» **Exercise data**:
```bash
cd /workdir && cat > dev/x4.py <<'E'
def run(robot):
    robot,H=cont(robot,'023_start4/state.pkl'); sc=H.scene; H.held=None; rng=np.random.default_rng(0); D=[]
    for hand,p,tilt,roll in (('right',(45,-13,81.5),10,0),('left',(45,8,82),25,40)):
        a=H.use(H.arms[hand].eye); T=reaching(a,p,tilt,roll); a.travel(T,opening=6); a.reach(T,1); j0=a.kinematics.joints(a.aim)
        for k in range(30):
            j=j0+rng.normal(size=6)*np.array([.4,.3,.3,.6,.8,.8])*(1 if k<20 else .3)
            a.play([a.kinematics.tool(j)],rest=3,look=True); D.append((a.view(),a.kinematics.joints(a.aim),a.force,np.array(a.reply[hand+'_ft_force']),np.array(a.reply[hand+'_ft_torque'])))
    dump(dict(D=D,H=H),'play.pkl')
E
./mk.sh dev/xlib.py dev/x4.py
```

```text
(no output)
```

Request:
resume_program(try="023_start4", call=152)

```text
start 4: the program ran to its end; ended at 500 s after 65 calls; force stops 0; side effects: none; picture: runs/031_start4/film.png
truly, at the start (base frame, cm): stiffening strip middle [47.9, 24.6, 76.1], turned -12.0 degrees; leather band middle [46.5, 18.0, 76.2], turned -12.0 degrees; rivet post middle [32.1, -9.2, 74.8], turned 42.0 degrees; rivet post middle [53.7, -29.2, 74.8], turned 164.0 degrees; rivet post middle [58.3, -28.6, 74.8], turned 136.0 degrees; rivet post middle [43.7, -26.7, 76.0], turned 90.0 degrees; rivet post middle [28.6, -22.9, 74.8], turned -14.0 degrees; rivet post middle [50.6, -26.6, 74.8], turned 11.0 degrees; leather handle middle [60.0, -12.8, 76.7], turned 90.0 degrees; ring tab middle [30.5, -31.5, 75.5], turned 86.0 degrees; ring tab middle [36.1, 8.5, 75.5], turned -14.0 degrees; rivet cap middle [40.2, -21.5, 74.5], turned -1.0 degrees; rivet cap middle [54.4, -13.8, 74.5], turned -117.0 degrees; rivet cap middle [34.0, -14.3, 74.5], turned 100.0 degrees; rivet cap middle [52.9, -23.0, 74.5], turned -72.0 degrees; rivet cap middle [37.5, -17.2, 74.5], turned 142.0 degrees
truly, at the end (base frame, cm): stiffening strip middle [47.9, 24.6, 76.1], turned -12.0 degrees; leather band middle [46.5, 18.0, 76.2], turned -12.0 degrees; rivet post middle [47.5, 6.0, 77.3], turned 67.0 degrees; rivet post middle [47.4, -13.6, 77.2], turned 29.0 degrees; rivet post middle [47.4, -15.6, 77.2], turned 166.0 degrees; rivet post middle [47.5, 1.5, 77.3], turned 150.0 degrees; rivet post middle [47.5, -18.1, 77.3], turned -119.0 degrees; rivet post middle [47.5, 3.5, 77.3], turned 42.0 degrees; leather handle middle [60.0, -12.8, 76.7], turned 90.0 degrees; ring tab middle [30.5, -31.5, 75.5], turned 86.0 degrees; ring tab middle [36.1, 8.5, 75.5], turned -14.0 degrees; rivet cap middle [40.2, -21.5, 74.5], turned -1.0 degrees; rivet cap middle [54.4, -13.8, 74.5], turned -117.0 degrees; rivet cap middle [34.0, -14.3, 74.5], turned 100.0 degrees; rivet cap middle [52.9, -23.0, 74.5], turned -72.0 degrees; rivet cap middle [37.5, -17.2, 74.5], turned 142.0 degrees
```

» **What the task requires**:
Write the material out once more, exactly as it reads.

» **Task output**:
```bash
cd /workdir && cat > dev/x4.py <<'E'
def run(robot):
    robot,H=cont(robot,'023_start4/state.pkl'); sc=H.scene; H.held=None; rng=np.random.default_rng(0); D=[]
    for hand,p,tilt,roll in (('right',(45,-13,81.5),10,0),('left',(45,8,82),25,40)):
        a=H.use(H.arms[hand].eye); T=reaching(a,p,tilt,roll); a.travel(T,opening=6); a.reach(T,1); j0=a.kinematics.joints(a.aim)
        for k in range(30):
            j=j0+rng.normal(size=6)*np.array([.4,.3,.3,.6,.8,.8])*(1 if k<20 else .3)
            a.play([a.kinematics.tool(j)],rest=3,look=True); D.append((a.view(),a.kinematics.joints(a.aim),a.force,np.array(a.reply[hand+'_ft_force']),np.array(a.reply[hand+'_ft_torque'])))
    dump(dict(D=D,H=H),'play.pkl')
E
./mk.sh dev/xlib.py dev/x4.py
```

```text
(no output)
```

Request:
resume_program(try="023_start4", call=152)

```text
start 4: the program ran to its end; ended at 500 s after 65 calls; force stops 0; side effects: none; picture: runs/031_start4/film.png
truly, at the start (base frame, cm): stiffening strip middle [47.9, 24.6, 76.1], turned -12.0 degrees; leather band middle [46.5, 18.0, 76.2], turned -12.0 degrees; rivet post middle [32.1, -9.2, 74.8], turned 42.0 degrees; rivet post middle [53.7, -29.2, 74.8], turned 164.0 degrees; rivet post middle [58.3, -28.6, 74.8], turned 136.0 degrees; rivet post middle [43.7, -26.7, 76.0], turned 90.0 degrees; rivet post middle [28.6, -22.9, 74.8], turned -14.0 degrees; rivet post middle [50.6, -26.6, 74.8], turned 11.0 degrees; leather handle middle [60.0, -12.8, 76.7], turned 90.0 degrees; ring tab middle [30.5, -31.5, 75.5], turned 86.0 degrees; ring tab middle [36.1, 8.5, 75.5], turned -14.0 degrees; rivet cap middle [40.2, -21.5, 74.5], turned -1.0 degrees; rivet cap middle [54.4, -13.8, 74.5], turned -117.0 degrees; rivet cap middle [34.0, -14.3, 74.5], turned 100.0 degrees; rivet cap middle [52.9, -23.0, 74.5], turned -72.0 degrees; rivet cap middle [37.5, -17.2, 74.5], turned 142.0 degrees
truly, at the end (base frame, cm): stiffening strip middle [47.9, 24.6, 76.1], turned -12.0 degrees; leather band middle [46.5, 18.0, 76.2], turned -12.0 degrees; rivet post middle [47.5, 6.0, 77.3], turned 67.0 degrees; rivet post middle [47.4, -13.6, 77.2], turned 29.0 degrees; rivet post middle [47.4, -15.6, 77.2], turned 166.0 degrees; rivet post middle [47.5, 1.5, 77.3], turned 150.0 degrees; rivet post middle [47.5, -18.1, 77.3], turned -119.0 degrees; rivet post middle [47.5, 3.5, 77.3], turned 42.0 degrees; leather handle middle [60.0, -12.8, 76.7], turned 90.0 degrees; ring tab middle [30.5, -31.5, 75.5], turned 86.0 degrees; ring tab middle [36.1, 8.5, 75.5], turned -14.0 degrees; rivet cap middle [40.2, -21.5, 74.5], turned -1.0 degrees; rivet cap middle [54.4, -13.8, 74.5], turned -117.0 degrees; rivet cap middle [34.0, -14.3, 74.5], turned 100.0 degrees; rivet cap middle [52.9, -23.0, 74.5], turned -72.0 degrees; rivet cap middle [37.5, -17.2, 74.5], turned 142.0 degrees
```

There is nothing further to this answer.